Jim Jensen, Fresh & Easy’s Director of Fresh Foods, had left to help develop the fresh food program at Walgreens, and Chris Harris, who had been Category Manager Produce and Horticulture at Fresh & Easy (and was a PRODUCE BUSINESS 40-under-Forty Winner) recently left Tesco to assume a new position with C.H. Robinson. Perhaps there will be some minor payroll reductions as a result of the acquisitions. Still, these acquisitions will only give Fresh & Easy more overhead and bigger losses.
There are a lot of signs Tesco still hasn’t learned its lessons in America. You would have thought the turnover in produce would be an excellent opportunity to hire some American leadership. Instead, Tesco sent Tim Lee to Fresh & Easy from Tesco’s corporate headquarters. Tim Lee’s position was corporate director of produce group procurement, and he had been charged with developing a global procurement effort for Tesco. We are sure he is brilliant, but Tesco has a penchant for treating the US like an underdeveloped country where managerial talent has to be imported, and this remains a major cause of its problems. Why not hire Bruce Peterson? Or bring in Dick Spezzano and Bob DiPiazza as consultants.
We see this whole transaction as Tesco “paying its bills” in preparation for the next step. The current operation is untenable. It is either going to give up and close up or do something dramatic that will hide the losses in a big US acquisition. We’ve previously suggested Meijer as ideal for Tesco — as Tesco needs a supercenter concept to effectively compete against Wal-Mart.

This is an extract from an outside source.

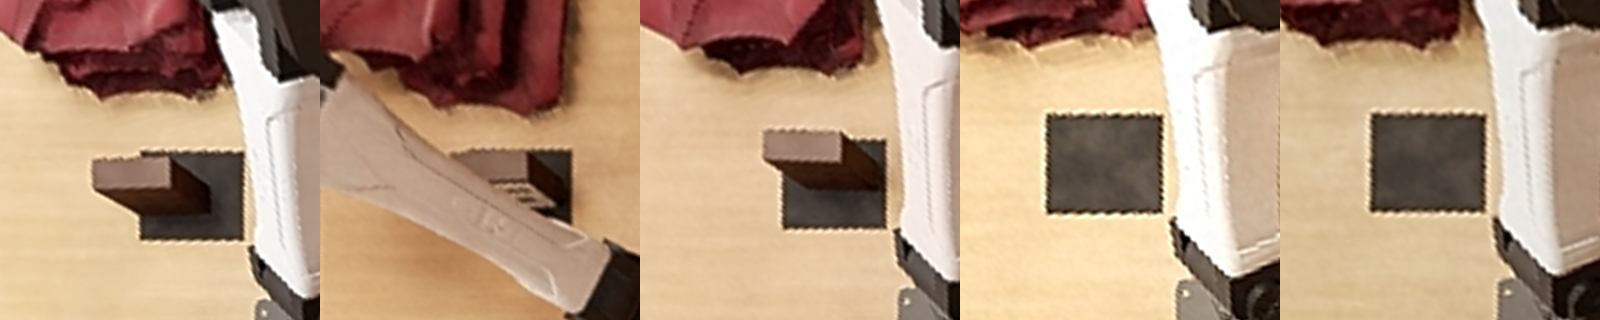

In the past, there have been rumors Tesco was interested in Whole Foods; more recently that Tesco might come to the rescue of Supervalu, either by buying the whole operation or by paying cash for Save-a-lot.
Save-a-lot is composed of mostly franchise stores. The way out of Fresh & Easy might be to franchise them out and just operate as a wholesaler.
Of course, maybe while in Minneapolis to kick the tires at Supervalu, Tesco might visit the folks at Target. In Britain, Tesco is seeking to boost non-food sales. It needs supercenters to compete with Wal-Mart. There is only one national player that meets these criteria… perhaps it will be a Target in more ways than one.